La prise en charge de la maladie mentale en Suisse précède de loin l'émergence de la psychiatrie contemporaine (Folie). Dès le Moyen Age existent des "maisons des fous", "chambres fortes" d'hôpitaux ou pensions privées spécialisées dans l'accueil des malades mentaux, toutes structures rudimentaires destinées aussi bien au soin (en partie médicalisé) des patients qu'à la protection de la société. Plusieurs médecins suisses de renom, de Paracelse ou Felix Platter au XVIe s. à Auguste Tissot ou Johann Georg Zimmermann au XVIIIe, apportent des contributions importantes à la question des dérangements "de l'âme" ou des maladies "des nerfs".

Le début du XIXe s. voit l'avènement de nouvelles conceptions de la maladie mentale, vue comme un problème social, politique et médical (Santé). Elles donnent naissance à la psychiatrie moderne qui concrétise l'alliance des pouvoirs publics et de la médecine. La Suisse voit s'instaurer, à l'instar des autres pays européens, une politique asilaire: chaque canton devra posséder son lieu d'internement et de soin, sous la direction d'un aliéniste. Ces asiles publics, de taille et de style architectural très variable, seront systématiquement développés au XIXe, voire au début du XXe s. Quelques-uns sont installés dans d'anciens couvents (Sankt Urban, Bellelay, Rheinau), la plupart dans des bâtiments créés ad hoc. Certains feront office de clinique universitaire (Waldau/Berne, Friedmatt/Bâle, Burghölzli/Zurich, Cery/Lausanne, Bel-Air/Genève).

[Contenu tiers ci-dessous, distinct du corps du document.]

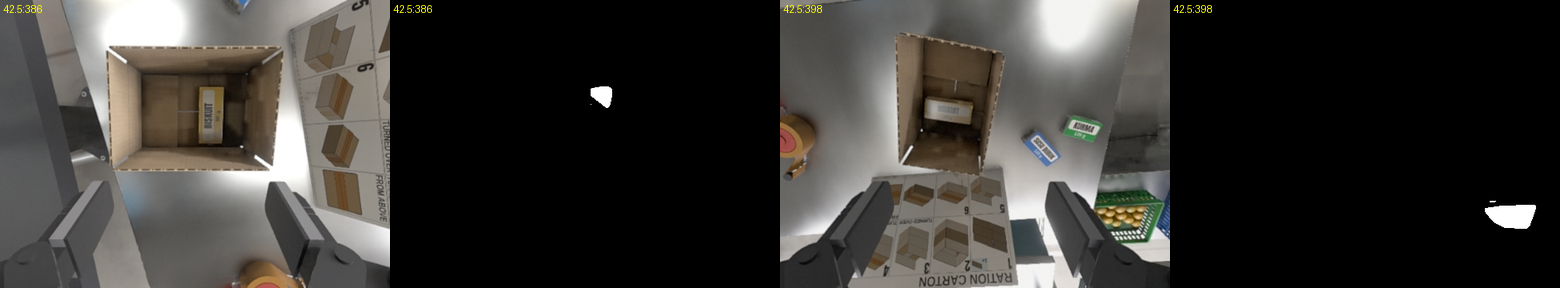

Réservées à une clientèle aisée, souvent étrangère, de nombreuses cliniques privées voient aussi le jour en Suisse entre la fin du XIXe s. et le XXe s., profitant de l'essor du tourisme médical et de la réputation de certains praticiens suisses, comme la dynastie des Binswanger au sanatorium Bellevue de Kreuzlingen. L'organisation de la psychiatrie se déroule également hors de l'asile, surtout à partir des années 1930, sous la forme de policliniques installées dans les centres urbains ainsi que de services médicopédagogiques et d'hygiène mentale à visée préventive (où s'illustre en particulier André Repond, en Valais).

L'heure de la gymnastique à la clinique psychiatrique Schlössli en 1955, photographie de Theo Frey (Bibliothèque nationale suisse, Archives fédérales des monuments historiques, Collection Frey).
L'heure de la gymnastique à la clinique psychiatrique Schlössli en 1955, photographie de Theo Frey (Bibliothèque nationale suisse, Archives fédérales des monuments historiques, Collection Frey). […]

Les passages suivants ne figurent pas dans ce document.